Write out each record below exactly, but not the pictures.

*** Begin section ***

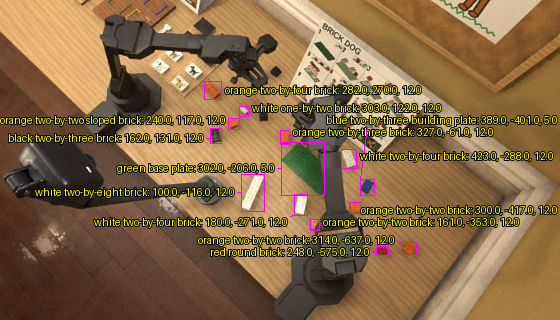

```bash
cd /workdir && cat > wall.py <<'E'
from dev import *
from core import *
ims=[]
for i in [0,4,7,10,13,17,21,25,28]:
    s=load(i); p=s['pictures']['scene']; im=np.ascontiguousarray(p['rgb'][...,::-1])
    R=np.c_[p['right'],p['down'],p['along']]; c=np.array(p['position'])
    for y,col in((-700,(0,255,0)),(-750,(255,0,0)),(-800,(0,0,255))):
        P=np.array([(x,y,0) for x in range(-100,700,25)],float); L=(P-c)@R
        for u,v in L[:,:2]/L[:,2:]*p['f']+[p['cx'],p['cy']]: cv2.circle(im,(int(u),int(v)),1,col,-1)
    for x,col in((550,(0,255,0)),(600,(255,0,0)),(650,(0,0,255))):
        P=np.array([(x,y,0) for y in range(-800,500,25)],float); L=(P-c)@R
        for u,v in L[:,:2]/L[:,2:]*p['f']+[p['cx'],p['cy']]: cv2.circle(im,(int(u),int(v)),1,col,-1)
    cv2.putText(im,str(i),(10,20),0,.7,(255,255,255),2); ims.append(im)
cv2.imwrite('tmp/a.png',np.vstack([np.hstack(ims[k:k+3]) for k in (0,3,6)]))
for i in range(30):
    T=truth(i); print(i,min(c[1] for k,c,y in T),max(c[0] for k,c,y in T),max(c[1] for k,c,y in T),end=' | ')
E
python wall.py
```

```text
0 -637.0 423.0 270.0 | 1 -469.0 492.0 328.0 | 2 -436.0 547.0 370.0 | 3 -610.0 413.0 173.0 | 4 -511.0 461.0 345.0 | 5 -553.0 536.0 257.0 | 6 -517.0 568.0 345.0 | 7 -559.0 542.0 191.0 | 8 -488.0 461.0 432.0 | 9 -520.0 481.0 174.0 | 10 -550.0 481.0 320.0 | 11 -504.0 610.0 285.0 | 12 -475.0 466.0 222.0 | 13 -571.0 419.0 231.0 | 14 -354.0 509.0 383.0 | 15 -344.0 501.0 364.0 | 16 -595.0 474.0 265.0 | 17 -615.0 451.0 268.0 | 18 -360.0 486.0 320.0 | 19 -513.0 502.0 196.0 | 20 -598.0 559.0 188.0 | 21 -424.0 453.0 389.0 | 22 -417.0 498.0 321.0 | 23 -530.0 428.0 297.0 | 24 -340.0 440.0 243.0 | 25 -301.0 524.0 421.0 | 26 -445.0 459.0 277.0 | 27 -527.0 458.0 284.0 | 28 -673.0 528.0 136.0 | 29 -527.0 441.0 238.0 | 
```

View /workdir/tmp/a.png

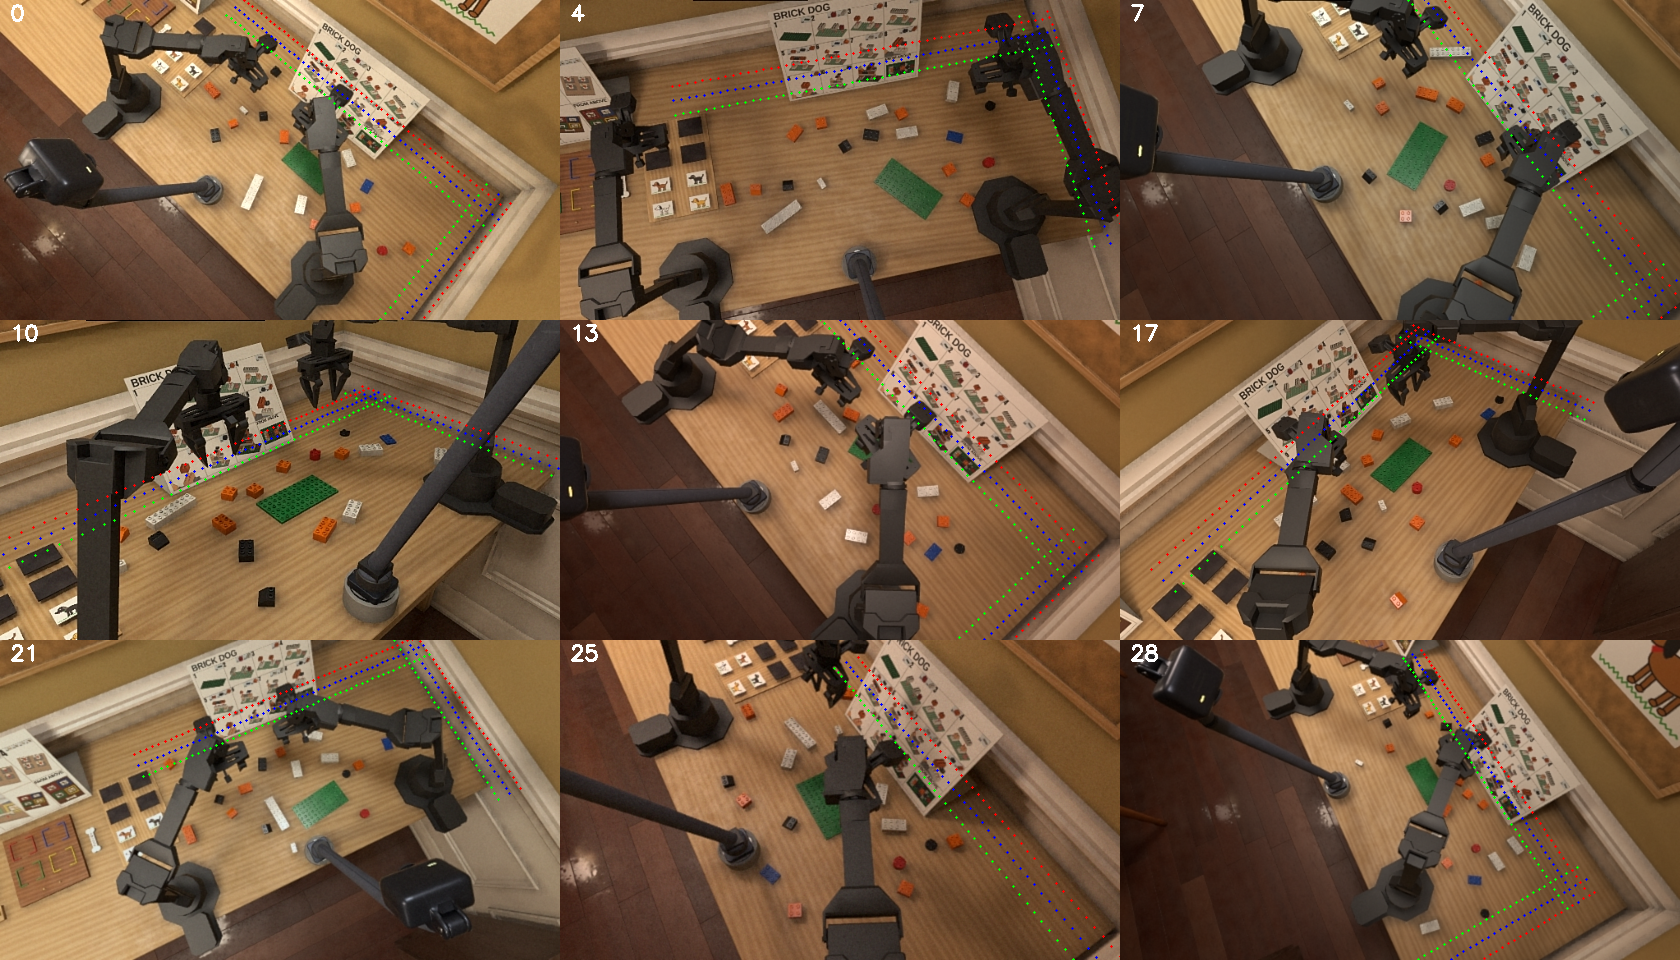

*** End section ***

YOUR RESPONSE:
```bash
cd /workdir && cat > wall.py <<'E'
from dev import *
from core import *
ims=[]
for i in [0,4,7,10,13,17,21,25,28]:
    s=load(i); p=s['pictures']['scene']; im=np.ascontiguousarray(p['rgb'][...,::-1])
    R=np.c_[p['right'],p['down'],p['along']]; c=np.array(p['position'])
    for y,col in((-700,(0,255,0)),(-750,(255,0,0)),(-800,(0,0,255))):
        P=np.array([(x,y,0) for x in range(-100,700,25)],float); L=(P-c)@R
        for u,v in L[:,:2]/L[:,2:]*p['f']+[p['cx'],p['cy']]: cv2.circle(im,(int(u),int(v)),1,col,-1)
    for x,col in((550,(0,255,0)),(600,(255,0,0)),(650,(0,0,255))):
        P=np.array([(x,y,0) for y in range(-800,500,25)],float); L=(P-c)@R
        for u,v in L[:,:2]/L[:,2:]*p['f']+[p['cx'],p['cy']]: cv2.circle(im,(int(u),int(v)),1,col,-1)
    cv2.putText(im,str(i),(10,20),0,.7,(255,255,255),2); ims.append(im)
cv2.imwrite('tmp/a.png',np.vstack([np.hstack(ims[k:k+3]) for k in (0,3,6)]))
for i in range(30):
    T=truth(i); print(i,min(c[1] for k,c,y in T),max(c[0] for k,c,y in T),max(c[1] for k,c,y in T),end=' | ')
E
python wall.py
```

```text
0 -637.0 423.0 270.0 | 1 -469.0 492.0 328.0 | 2 -436.0 547.0 370.0 | 3 -610.0 413.0 173.0 | 4 -511.0 461.0 345.0 | 5 -553.0 536.0 257.0 | 6 -517.0 568.0 345.0 | 7 -559.0 542.0 191.0 | 8 -488.0 461.0 432.0 | 9 -520.0 481.0 174.0 | 10 -550.0 481.0 320.0 | 11 -504.0 610.0 285.0 | 12 -475.0 466.0 222.0 | 13 -571.0 419.0 231.0 | 14 -354.0 509.0 383.0 | 15 -344.0 501.0 364.0 | 16 -595.0 474.0 265.0 | 17 -615.0 451.0 268.0 | 18 -360.0 486.0 320.0 | 19 -513.0 502.0 196.0 | 20 -598.0 559.0 188.0 | 21 -424.0 453.0 389.0 | 22 -417.0 498.0 321.0 | 23 -530.0 428.0 297.0 | 24 -340.0 440.0 243.0 | 25 -301.0 524.0 421.0 | 26 -445.0 459.0 277.0 | 27 -527.0 458.0 284.0 | 28 -673.0 528.0 136.0 | 29 -527.0 441.0 238.0 | 
```

View /workdir/tmp/a.png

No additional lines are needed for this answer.